人間がモノを考えたり、脳から指令を伝えるときは神経細胞が「興奮」します。
その興奮を神経線維が伝えていきます。
では、どのように伝えていくのか?

体内で生きる細胞には内側と外側に液体があって、その中にそれぞれ異なる物質が溶けています。
外側にはナトリウムが、内側(細胞の中)にはカリウムが溶けています。
そして、細胞の外側と内側でマイナス80ミリボルトという電位差が常にあります。
この電位差が破綻すると、細胞が死んでいるという状態になるわけですが、細胞の外側と内側で異なる物質があることと電位差があるということを細胞膜でキープしています。
ただ、神経線維や軸索(神経細胞から伸びる長い突起)に刺激が起こると、細胞の外側にあるナトリウムが細胞の中に入り込み、細胞の中の電位差がマイナスからプラスに変化します。
この電位変化を活動電位と呼びます。
この活動電位こそが「興奮」の本体になります。
この興奮を隣り合った神経線維がドミノ倒しのように末梢まで順に伝えていく(伝導)のです。
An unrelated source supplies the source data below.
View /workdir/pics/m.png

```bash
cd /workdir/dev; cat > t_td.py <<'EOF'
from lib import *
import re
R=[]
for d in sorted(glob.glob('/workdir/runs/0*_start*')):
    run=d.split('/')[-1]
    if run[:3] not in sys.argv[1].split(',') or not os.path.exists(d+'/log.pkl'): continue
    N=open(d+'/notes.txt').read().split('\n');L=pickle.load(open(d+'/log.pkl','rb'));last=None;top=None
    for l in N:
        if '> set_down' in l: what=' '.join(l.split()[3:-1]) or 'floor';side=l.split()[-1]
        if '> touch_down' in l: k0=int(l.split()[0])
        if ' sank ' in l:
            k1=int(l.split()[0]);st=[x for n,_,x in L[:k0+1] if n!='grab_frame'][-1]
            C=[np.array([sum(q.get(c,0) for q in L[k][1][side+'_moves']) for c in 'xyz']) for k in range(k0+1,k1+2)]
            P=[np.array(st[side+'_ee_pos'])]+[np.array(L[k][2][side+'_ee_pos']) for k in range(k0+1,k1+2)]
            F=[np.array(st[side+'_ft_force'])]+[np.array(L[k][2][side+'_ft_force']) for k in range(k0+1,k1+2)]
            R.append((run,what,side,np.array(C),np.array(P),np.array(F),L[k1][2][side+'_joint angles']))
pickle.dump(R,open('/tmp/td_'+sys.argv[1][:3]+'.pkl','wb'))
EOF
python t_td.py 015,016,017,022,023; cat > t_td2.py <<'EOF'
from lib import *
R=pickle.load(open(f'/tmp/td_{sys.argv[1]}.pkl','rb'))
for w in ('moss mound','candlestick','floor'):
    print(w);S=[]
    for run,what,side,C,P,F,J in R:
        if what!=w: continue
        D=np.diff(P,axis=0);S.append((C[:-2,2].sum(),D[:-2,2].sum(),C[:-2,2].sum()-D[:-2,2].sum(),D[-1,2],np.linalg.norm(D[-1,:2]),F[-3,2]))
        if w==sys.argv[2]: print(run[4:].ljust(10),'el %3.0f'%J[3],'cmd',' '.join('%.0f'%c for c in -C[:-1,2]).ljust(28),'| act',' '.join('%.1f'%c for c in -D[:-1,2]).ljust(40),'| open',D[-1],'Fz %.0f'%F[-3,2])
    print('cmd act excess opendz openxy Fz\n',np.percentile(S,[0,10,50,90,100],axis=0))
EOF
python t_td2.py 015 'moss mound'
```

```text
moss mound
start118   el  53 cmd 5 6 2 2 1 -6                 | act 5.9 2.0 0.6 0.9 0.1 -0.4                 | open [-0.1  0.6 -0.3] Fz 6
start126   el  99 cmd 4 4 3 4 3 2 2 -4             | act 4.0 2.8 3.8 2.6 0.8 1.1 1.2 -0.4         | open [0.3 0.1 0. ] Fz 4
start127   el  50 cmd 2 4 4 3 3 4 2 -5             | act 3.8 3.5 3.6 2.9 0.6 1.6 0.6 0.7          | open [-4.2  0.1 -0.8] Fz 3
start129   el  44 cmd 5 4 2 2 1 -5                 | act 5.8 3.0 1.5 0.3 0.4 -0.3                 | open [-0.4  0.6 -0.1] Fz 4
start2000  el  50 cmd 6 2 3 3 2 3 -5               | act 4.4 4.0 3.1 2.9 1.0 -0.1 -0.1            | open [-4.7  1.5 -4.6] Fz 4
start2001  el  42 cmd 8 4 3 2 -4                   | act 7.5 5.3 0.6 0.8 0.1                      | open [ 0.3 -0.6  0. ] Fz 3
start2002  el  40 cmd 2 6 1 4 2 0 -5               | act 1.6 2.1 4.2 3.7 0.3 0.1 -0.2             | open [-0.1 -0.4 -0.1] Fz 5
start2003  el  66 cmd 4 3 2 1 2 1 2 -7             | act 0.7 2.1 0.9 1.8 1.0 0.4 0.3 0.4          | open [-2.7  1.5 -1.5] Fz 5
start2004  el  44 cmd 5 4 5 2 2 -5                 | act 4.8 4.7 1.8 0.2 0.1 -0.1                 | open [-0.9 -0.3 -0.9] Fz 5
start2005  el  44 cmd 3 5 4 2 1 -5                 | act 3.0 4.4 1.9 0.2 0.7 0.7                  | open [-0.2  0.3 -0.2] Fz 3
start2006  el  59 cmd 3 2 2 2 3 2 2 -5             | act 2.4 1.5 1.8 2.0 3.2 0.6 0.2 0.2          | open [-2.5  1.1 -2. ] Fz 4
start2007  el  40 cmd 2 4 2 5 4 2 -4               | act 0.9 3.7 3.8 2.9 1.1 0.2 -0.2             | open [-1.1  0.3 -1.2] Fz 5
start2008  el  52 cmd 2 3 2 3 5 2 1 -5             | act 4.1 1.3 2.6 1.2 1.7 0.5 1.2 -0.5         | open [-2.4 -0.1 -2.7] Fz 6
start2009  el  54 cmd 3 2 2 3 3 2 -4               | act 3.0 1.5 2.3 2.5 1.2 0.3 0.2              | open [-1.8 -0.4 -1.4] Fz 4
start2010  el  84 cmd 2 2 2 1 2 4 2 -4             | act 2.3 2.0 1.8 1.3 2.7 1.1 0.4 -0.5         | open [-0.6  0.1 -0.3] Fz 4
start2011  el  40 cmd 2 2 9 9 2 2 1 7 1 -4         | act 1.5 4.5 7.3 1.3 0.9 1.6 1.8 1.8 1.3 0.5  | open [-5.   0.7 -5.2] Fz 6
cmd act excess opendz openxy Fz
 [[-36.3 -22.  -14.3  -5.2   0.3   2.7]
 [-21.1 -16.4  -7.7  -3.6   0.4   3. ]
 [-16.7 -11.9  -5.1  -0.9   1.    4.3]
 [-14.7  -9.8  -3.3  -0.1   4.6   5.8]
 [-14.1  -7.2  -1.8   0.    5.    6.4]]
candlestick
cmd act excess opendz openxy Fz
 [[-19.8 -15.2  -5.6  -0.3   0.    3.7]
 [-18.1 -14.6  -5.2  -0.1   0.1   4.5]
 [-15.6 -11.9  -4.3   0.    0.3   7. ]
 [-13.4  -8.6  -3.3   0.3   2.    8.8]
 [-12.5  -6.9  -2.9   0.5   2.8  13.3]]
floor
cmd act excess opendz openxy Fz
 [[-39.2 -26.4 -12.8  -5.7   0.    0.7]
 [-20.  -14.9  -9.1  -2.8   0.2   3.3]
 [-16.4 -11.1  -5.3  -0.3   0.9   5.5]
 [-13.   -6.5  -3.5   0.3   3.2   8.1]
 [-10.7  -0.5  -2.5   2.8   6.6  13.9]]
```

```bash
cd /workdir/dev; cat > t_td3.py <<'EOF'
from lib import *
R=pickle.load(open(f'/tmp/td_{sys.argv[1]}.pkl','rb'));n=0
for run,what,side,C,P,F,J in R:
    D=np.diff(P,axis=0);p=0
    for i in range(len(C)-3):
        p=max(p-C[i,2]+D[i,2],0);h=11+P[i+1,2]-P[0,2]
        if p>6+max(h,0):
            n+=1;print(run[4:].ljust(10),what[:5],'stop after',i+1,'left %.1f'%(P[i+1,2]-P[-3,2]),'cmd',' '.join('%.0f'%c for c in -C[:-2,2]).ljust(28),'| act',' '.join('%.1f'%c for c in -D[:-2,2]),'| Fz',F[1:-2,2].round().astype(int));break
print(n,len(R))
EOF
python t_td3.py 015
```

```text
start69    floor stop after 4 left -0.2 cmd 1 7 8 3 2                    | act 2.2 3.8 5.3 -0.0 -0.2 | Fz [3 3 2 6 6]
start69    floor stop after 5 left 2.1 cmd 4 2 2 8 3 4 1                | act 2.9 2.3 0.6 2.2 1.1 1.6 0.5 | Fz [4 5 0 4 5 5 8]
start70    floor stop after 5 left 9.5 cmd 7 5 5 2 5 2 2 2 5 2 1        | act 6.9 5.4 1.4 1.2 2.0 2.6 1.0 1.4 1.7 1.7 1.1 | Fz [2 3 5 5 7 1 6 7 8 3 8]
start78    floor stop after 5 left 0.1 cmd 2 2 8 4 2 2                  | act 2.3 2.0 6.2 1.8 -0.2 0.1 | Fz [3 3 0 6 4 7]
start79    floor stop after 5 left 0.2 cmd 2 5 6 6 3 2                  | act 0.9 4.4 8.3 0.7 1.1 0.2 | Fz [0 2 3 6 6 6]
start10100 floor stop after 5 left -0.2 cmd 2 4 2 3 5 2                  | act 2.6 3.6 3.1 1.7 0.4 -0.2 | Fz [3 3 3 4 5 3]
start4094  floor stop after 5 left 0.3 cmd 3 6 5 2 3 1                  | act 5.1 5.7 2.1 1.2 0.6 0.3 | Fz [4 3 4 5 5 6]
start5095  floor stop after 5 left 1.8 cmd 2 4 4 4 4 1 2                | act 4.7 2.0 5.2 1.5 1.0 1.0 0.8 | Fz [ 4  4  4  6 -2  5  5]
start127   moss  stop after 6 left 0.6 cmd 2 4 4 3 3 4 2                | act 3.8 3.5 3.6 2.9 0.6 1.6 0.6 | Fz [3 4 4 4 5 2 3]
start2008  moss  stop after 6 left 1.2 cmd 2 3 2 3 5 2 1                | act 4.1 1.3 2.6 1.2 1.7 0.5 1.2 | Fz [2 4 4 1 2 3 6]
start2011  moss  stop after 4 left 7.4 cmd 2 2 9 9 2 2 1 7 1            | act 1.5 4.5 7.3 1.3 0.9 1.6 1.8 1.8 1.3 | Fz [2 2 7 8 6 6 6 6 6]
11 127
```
隣がびっくりすれば、その隣もびっくりするみたいな感じです。
伝わるスピードは神経線維が無髄線維なのか有髄線維なのかで変わります。
無髄線維であればゆっくり伝わり、有髄線維であれば早く伝わります
興奮を早く伝えないといけない場所には有髄繊維が、ゆっくりでも良い場所は無髄線維が伝えていきます。
有髄線維の主な働き場所は体性神経、無髄線維の主な働き場所は自律神経(節前ニューロンは有髄線維、節後ニューロンは無髄線維)です。

こんな感じで興奮が伝導していきますが、次の神経細胞に興奮を伝えるときは、また違った伝え方をします。
そのお話はまた今度にしようと思います。